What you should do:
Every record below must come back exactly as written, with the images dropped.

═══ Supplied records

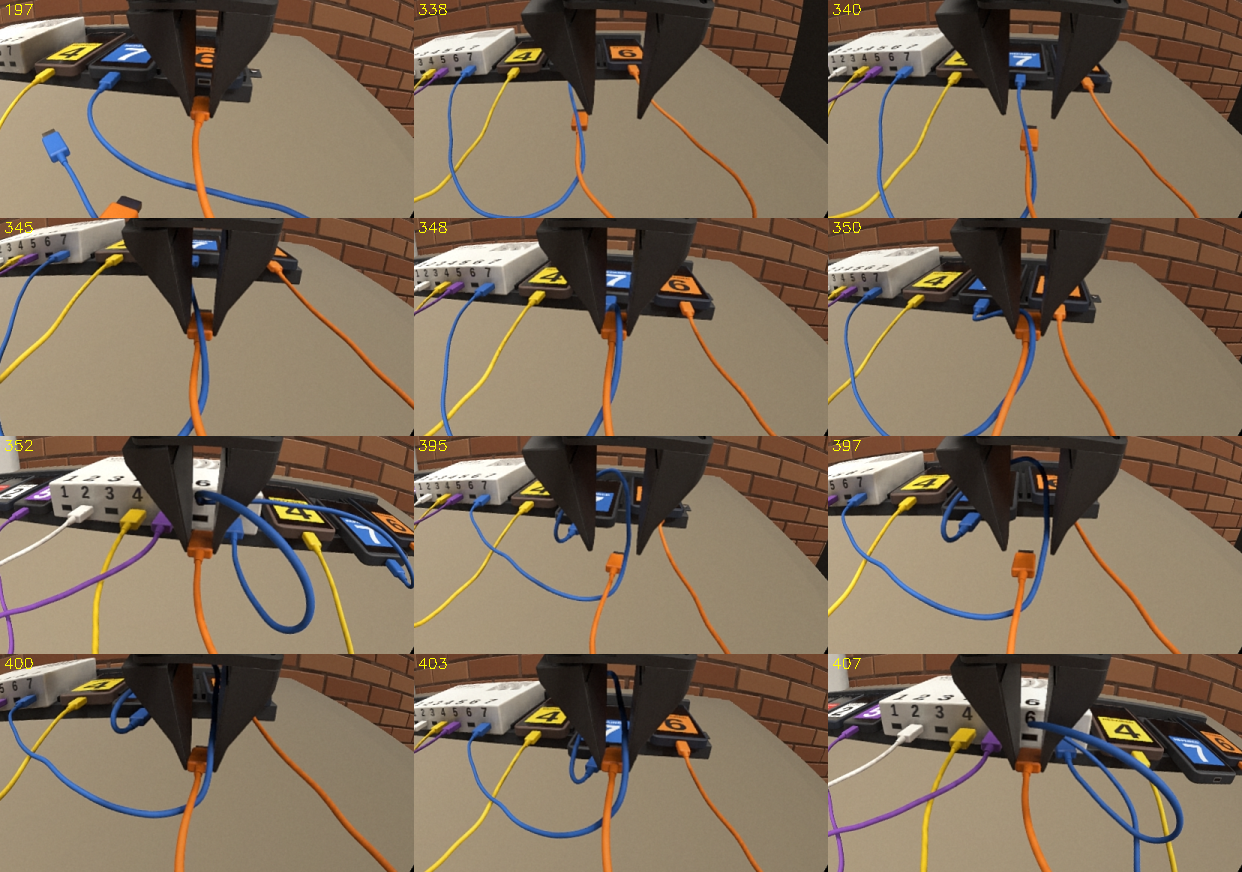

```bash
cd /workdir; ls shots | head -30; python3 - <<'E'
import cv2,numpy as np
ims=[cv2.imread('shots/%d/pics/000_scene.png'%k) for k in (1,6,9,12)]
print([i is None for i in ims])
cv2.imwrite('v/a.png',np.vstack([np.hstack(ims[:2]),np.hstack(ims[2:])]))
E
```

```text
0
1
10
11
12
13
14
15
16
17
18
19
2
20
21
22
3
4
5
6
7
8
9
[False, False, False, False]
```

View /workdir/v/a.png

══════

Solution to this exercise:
```bash
cd /workdir; ls shots | head -30; python3 - <<'E'
import cv2,numpy as np
ims=[cv2.imread('shots/%d/pics/000_scene.png'%k) for k in (1,6,9,12)]
print([i is None for i in ims])
cv2.imwrite('v/a.png',np.vstack([np.hstack(ims[:2]),np.hstack(ims[2:])]))
E
```

```text
0
1
10
11
12
13
14
15
16
17
18
19
2
20
21
22
3
4
5
6
7
8
9
[False, False, False, False]
```

View /workdir/v/a.png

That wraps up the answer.